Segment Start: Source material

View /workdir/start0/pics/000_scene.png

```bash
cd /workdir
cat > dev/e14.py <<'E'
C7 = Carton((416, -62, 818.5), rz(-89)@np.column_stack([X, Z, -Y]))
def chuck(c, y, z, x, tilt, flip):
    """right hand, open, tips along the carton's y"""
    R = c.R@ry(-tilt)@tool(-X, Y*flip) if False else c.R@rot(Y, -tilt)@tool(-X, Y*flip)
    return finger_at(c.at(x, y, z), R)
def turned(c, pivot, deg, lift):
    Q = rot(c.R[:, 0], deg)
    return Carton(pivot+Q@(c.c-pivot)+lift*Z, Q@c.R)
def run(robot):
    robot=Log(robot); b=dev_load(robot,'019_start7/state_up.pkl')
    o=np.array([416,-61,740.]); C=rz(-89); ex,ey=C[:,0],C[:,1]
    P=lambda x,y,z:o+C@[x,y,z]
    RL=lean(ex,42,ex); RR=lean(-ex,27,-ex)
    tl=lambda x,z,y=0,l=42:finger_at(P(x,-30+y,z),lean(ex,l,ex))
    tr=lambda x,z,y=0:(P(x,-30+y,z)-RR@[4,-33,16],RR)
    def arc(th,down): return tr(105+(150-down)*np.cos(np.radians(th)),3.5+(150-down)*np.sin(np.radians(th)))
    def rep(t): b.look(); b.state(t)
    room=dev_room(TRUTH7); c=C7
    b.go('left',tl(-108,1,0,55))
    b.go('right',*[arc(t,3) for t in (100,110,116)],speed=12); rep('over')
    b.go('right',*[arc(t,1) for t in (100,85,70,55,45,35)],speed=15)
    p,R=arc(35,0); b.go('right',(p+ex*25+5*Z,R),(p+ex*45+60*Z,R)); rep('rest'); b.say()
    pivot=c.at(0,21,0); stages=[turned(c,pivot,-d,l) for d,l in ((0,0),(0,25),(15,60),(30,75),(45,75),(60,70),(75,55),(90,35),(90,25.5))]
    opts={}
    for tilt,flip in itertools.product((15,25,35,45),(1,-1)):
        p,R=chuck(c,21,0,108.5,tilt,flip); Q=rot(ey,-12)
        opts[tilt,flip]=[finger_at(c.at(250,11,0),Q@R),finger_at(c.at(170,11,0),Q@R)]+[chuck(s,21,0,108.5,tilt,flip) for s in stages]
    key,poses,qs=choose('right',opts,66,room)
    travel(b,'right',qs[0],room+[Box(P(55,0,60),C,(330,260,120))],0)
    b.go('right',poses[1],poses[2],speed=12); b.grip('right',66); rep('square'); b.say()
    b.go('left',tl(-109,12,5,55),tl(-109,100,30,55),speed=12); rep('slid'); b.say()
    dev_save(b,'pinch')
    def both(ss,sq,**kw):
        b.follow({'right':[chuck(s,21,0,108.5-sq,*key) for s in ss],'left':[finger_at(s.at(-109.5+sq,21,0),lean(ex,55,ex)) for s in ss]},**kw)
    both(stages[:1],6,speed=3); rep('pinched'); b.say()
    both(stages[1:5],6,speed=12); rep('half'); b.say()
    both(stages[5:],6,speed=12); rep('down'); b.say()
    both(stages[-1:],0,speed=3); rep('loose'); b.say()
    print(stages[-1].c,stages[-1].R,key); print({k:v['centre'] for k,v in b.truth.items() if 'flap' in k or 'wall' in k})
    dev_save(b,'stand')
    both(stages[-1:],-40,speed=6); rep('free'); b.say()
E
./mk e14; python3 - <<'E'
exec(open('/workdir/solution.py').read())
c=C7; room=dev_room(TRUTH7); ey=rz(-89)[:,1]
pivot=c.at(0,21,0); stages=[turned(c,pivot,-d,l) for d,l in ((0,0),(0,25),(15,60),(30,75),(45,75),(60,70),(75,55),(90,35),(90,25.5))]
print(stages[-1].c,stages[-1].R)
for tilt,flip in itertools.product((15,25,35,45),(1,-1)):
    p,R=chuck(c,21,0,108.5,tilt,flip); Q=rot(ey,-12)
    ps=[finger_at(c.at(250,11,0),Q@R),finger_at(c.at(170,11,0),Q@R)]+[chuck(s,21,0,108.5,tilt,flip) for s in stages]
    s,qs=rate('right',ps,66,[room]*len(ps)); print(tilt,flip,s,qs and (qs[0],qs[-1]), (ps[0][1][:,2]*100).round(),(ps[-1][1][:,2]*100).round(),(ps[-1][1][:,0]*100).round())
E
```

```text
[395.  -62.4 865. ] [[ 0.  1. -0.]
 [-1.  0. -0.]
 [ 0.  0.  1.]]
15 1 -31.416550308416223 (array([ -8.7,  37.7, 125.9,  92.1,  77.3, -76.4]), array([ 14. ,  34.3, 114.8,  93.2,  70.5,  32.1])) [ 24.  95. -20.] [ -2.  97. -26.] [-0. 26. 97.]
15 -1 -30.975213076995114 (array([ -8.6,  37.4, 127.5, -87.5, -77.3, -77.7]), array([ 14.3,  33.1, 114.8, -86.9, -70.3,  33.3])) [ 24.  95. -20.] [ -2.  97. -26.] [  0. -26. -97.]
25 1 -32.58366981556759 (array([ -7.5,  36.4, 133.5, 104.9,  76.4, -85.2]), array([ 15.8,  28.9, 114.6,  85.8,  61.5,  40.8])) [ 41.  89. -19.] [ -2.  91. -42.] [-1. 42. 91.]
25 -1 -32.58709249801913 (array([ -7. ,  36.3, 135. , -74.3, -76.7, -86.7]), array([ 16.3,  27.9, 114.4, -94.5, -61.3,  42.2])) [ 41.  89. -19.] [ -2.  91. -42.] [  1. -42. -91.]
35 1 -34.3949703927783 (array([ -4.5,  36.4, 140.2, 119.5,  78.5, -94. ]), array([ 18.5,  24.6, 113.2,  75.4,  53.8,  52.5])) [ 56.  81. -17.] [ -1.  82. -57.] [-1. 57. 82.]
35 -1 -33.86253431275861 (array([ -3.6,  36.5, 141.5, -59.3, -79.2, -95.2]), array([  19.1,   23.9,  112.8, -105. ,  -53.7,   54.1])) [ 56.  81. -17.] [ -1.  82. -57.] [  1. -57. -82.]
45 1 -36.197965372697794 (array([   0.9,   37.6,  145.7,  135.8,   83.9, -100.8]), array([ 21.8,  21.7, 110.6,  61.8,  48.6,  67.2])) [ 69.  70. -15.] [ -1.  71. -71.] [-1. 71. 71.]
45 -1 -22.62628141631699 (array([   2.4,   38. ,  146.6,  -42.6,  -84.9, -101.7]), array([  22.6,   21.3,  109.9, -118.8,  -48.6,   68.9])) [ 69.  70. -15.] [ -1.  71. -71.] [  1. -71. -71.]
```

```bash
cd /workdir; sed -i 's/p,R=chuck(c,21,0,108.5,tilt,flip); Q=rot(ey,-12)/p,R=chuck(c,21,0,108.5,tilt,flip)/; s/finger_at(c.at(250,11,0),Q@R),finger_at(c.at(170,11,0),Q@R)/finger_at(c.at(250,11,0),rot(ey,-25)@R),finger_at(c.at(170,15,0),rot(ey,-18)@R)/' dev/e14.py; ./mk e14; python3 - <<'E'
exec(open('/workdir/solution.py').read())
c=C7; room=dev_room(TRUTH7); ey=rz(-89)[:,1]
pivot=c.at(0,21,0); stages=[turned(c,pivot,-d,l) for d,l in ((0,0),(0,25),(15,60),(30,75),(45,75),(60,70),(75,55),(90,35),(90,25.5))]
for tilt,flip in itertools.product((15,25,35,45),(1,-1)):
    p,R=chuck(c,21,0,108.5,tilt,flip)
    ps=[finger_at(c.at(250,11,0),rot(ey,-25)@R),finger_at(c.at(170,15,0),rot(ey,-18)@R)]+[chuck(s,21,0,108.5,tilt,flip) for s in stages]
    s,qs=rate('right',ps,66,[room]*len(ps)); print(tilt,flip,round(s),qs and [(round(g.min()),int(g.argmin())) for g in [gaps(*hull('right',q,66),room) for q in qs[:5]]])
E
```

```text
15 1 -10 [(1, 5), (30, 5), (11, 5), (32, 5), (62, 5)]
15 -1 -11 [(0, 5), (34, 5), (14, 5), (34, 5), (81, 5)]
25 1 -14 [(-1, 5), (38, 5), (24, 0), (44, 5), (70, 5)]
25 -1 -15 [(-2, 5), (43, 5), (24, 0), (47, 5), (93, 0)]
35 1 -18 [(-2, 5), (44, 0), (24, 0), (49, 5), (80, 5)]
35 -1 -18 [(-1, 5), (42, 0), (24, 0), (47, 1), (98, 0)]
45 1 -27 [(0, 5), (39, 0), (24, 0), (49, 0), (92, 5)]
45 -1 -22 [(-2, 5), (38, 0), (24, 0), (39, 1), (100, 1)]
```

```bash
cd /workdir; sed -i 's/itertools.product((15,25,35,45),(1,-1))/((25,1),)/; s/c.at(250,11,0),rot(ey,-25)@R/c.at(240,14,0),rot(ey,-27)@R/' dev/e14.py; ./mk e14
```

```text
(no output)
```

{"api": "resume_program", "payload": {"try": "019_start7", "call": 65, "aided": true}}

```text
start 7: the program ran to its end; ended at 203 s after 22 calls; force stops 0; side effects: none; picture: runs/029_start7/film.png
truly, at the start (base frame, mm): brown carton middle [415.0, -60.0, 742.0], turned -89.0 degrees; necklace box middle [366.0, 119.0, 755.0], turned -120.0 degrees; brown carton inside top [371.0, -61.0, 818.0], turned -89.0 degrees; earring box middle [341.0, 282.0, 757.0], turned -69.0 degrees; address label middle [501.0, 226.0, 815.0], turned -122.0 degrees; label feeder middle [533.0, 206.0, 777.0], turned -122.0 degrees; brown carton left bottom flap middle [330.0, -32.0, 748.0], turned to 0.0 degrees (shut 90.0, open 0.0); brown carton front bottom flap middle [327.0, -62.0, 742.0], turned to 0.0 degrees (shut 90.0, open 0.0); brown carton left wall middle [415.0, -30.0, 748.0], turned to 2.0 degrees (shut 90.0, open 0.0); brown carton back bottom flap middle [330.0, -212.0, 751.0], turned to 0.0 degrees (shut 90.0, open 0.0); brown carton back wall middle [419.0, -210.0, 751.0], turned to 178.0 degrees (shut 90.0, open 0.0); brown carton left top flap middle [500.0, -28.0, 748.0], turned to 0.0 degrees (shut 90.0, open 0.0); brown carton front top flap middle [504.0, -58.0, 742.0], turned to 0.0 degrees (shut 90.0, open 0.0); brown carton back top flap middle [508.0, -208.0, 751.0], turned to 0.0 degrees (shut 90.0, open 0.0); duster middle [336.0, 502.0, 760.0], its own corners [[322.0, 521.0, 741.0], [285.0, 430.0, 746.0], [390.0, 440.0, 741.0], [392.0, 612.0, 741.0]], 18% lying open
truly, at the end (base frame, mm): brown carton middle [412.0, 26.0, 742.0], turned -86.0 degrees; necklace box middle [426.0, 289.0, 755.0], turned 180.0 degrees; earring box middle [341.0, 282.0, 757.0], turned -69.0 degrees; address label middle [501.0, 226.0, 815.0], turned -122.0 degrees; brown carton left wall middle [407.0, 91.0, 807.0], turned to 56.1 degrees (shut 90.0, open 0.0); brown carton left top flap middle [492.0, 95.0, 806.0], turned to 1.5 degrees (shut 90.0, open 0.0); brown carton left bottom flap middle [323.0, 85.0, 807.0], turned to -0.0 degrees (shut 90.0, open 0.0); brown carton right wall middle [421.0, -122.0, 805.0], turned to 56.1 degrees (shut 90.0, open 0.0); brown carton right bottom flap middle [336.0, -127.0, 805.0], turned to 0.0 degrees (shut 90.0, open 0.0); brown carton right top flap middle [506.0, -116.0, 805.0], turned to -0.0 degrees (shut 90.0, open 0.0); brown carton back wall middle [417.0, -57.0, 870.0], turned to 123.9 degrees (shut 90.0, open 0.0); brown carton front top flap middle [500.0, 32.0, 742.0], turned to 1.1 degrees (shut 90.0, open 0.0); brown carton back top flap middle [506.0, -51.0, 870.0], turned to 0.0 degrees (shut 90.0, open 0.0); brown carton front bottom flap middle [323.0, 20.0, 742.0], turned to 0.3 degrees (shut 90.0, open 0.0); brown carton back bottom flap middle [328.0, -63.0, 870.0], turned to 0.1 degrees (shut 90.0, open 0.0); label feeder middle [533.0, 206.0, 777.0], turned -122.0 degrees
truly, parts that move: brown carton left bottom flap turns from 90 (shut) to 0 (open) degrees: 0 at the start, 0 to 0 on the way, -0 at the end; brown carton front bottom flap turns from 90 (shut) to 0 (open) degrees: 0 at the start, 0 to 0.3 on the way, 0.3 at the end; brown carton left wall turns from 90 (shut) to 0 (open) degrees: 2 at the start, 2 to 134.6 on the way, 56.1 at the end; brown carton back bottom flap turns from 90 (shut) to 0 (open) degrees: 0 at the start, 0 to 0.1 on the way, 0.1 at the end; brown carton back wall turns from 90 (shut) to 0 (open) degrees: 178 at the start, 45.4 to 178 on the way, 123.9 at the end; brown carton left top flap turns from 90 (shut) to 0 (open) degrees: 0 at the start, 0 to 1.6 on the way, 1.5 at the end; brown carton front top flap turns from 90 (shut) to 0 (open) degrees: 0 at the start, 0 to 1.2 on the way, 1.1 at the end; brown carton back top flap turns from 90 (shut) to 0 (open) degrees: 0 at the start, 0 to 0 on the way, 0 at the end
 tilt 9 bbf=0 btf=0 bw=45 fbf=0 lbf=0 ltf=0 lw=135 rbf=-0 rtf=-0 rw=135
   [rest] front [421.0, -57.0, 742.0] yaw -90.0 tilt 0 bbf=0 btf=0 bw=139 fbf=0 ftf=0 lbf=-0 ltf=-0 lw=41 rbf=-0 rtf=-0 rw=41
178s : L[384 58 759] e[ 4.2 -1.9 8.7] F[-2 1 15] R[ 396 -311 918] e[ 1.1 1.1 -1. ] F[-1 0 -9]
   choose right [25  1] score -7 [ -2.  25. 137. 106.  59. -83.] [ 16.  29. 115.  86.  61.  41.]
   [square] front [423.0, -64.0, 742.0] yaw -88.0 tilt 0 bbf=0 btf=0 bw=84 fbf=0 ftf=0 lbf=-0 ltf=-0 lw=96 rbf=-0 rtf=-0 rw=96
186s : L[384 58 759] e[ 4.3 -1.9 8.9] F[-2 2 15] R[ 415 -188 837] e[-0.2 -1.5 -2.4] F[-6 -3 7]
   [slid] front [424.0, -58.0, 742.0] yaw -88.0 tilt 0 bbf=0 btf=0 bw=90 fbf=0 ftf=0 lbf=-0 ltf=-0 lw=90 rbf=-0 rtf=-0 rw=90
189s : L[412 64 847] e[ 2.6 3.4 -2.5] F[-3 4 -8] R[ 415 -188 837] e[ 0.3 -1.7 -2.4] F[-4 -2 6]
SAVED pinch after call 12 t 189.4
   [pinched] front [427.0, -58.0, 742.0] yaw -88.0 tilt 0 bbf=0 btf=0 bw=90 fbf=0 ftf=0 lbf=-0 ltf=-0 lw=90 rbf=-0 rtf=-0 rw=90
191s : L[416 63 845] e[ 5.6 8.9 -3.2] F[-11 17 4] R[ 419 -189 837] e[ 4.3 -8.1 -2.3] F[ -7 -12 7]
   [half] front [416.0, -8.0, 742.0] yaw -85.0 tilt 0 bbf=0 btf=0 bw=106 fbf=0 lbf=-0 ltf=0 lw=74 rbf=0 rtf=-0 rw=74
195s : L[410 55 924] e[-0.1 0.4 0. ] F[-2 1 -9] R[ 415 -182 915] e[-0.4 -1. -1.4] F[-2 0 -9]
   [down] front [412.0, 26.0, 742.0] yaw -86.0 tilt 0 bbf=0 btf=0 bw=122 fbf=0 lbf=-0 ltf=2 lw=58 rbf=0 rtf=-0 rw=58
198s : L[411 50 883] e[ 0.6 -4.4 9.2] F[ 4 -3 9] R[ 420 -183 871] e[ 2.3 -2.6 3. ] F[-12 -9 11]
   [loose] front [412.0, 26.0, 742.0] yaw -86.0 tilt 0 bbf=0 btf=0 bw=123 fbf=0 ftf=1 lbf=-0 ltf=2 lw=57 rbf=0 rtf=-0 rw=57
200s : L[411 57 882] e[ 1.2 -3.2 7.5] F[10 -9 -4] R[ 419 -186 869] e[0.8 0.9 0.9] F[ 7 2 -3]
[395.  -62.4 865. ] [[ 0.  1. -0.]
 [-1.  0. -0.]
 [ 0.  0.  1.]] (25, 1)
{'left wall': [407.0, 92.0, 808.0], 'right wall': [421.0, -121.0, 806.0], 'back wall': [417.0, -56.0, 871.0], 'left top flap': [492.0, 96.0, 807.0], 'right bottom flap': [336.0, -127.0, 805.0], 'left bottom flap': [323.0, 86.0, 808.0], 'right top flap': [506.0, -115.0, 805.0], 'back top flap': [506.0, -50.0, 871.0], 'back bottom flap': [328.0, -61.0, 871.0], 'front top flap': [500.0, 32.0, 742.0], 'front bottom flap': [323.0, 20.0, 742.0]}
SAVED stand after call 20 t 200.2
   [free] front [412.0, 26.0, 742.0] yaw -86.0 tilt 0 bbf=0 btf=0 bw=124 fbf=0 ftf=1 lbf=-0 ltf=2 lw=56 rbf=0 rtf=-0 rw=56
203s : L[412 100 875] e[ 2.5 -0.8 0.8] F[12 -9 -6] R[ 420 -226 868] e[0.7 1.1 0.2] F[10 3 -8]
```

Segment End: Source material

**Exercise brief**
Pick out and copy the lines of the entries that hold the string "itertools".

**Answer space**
    for tilt,flip in itertools.product((15,25,35,45),(1,-1)):
for tilt,flip in itertools.product((15,25,35,45),(1,-1)):
for tilt,flip in itertools.product((15,25,35,45),(1,-1)):
cd /workdir; sed -i 's/itertools.product((15,25,35,45),(1,-1))/((25,1),)/; s/c.at(250,11,0),rot(ey,-25)@R/c.at(240,14,0),rot(ey,-27)@R/' dev/e14.py; ./mk e14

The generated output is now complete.